More information about the injecting functions can be obtained as follows.

Sqlite3Stats.register_functions(db)

Obtaining Quartiles

# 1st Quartile 
result = DBInterface.execute(db, "select Q1(num) from table") |> DataFrame 

# 2st Quartile 
result = DBInterface.execute(db, "select Q2(num) from table") |> DataFrame 

# Median (Equals to Q2) 
result = DBInterface.execute(db, "select MEDIAN(num) from table") |> DataFrame 

# 3rd Quartile 
result = DBInterface.execute(db, "select Q3(num) from table") |> DataFrame 

# QUANTILE
result = DBInterface.execute(db, "select QUANTILE(num, 0.25) from table") |> DataFrame 
result = DBInterface.execute(db, "select QUANTILE(num, 0.50) from table") |> DataFrame 
result = DBInterface.execute(db, "select QUANTILE(num, 0.75) from table") |> DataFrame

Covariance and Correlation

# Covariance 
result = DBInterface.execute(db, "select COV(num, other) from table") |> DataFrame 

# Pearson Correlation 
result = DBInterface.execute(db, "select COR(num, other) from table") |> DataFrame 

# Spearman Correlation
result = DBInterface.execute(db, "select SPEARMANCOR(num, other) from table") |> DataFrame 

# Kendall Correlation
result = DBInterface.execute(db, "select KENDALLCOR(num, other) from table") |> DataFrame 

# Median Absolute Deviations 
result = DBInterface.execute(db, "select MAD(num) from table") |> DataFrame 

# Inter-Quartile Range
result = DBInterface.execute(db, "select IQR(num) from table") |> DataFrame 

# Skewness 
result = DBInterface.execute(db, "select SKEWNESS(num) from table") |> DataFrame

Kurtosis, Mean and Standard Deviation

# Kurtosis 
result = DBInterface.execute(db, "select KURTOSIS(num) from table") |> DataFrame 

# Geometric Mean
result = DBInterface.execute(db, "select GEOMEAN(num) from table") |> DataFrame 

# Harmonic Mean
result = DBInterface.execute(db, "select HARMMEAN(num) from table") |> DataFrame 

# Maximum absolute deviations
result = DBInterface.execute(db, "select MAXAD(num) from table") |> DataFrame 

# Mean absolute deviations
result = DBInterface.execute(db, "select MEANAD(num) from table") |> DataFrame 

# Mean squared deviations
result = DBInterface.execute(db, "select MSD(num) from table") |> DataFrame 

# Mode
result = DBInterface.execute(db, "select MODE(num) from table") |> DataFrame 

# WMEAN for weighted mean
result = DBInterface.execute(db, "select WMEAN(num, weights) from table") |> DataFrame 

# WMEDIAN for weighted mean
result = DBInterface.execute(db, "select WMEDIAN(num, weights) from table") |> DataFrame

Entropy

result = DBInterface.execute(db, "select ENTROPY(probs) from table") |> DataFrame

Slope (a) of linear regression y = b + ax

result = DBInterface.execute(db, "select LINSLOPE(x, y) from table") |> DataFrame

Intercept (b) of linear regression y = b + ax

result = DBInterface.execute(db, "select LININTERCEPT(x, y) from table") |> DataFrame

This family of functions implement QXXX(), PXXX(), and RXXX() for a probability density or mass function XXX. Q for quantile, p for propability or cdf value, R for random number.

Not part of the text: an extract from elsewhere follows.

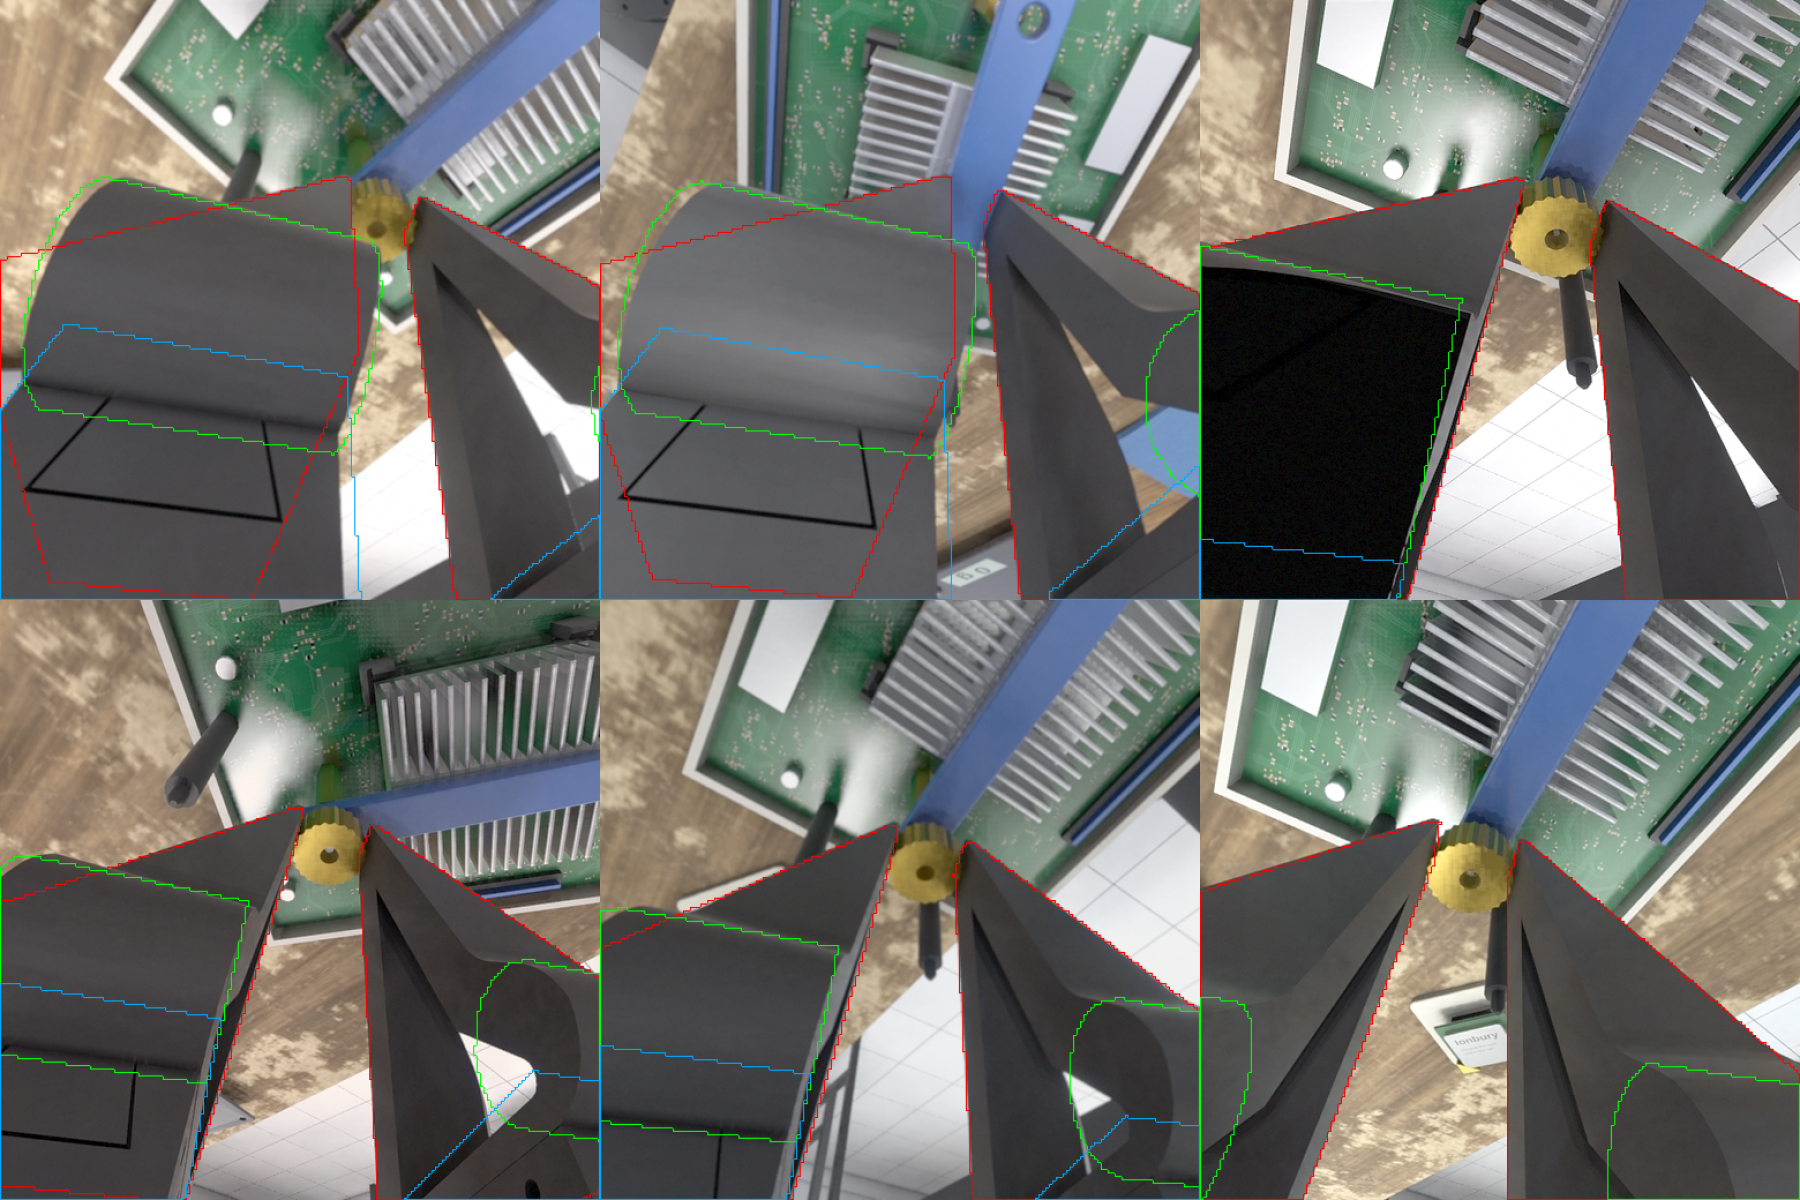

QNORM(p, mean, stddev) returns the quantile value $q$

whereas

PNORM(q, mean, stddev) returns $p$ using the equation

\int_{-\infty}^{q} f(x; \mu, \sigma)dx = p $

and RNORM(mean, stddev) draws a random number from a Normal distribution with mean mean ( $\mu$ ) and standard deviation stddev ( $\sigma$ ) which is defined as

f(x; \mu, \sigma) = \frac{1}{\sigma\sqrt{2\pi}} e^{-\frac{1}{2} (\frac{x-\mu}{\sigma})^2} $

and $-\infty < x < \infty$.

# Quantile of Normal Distribution with mean 0 and standard deviation 1
result = DBInterface.execute(db, "select QNORM(0.025, 0.0, 1.0) from table") |> DataFrame 

# Probability of Normal Distribution with mean 0 and standard deviation 1
result = DBInterface.execute(db, "select PNORM(-1.96, 0.0, 1.0) from table") |> DataFrame 

# Random number drawn from a Normal Distribution with mean * and standard deviation 1
result = DBInterface.execute(db, "select RNORM(0.0, 1.0) from table") |> DataFrame

Other functions for distributions

Note that Q, P, and R prefix correspond to Quantile, CDF (Probability), and Random (number), respectively.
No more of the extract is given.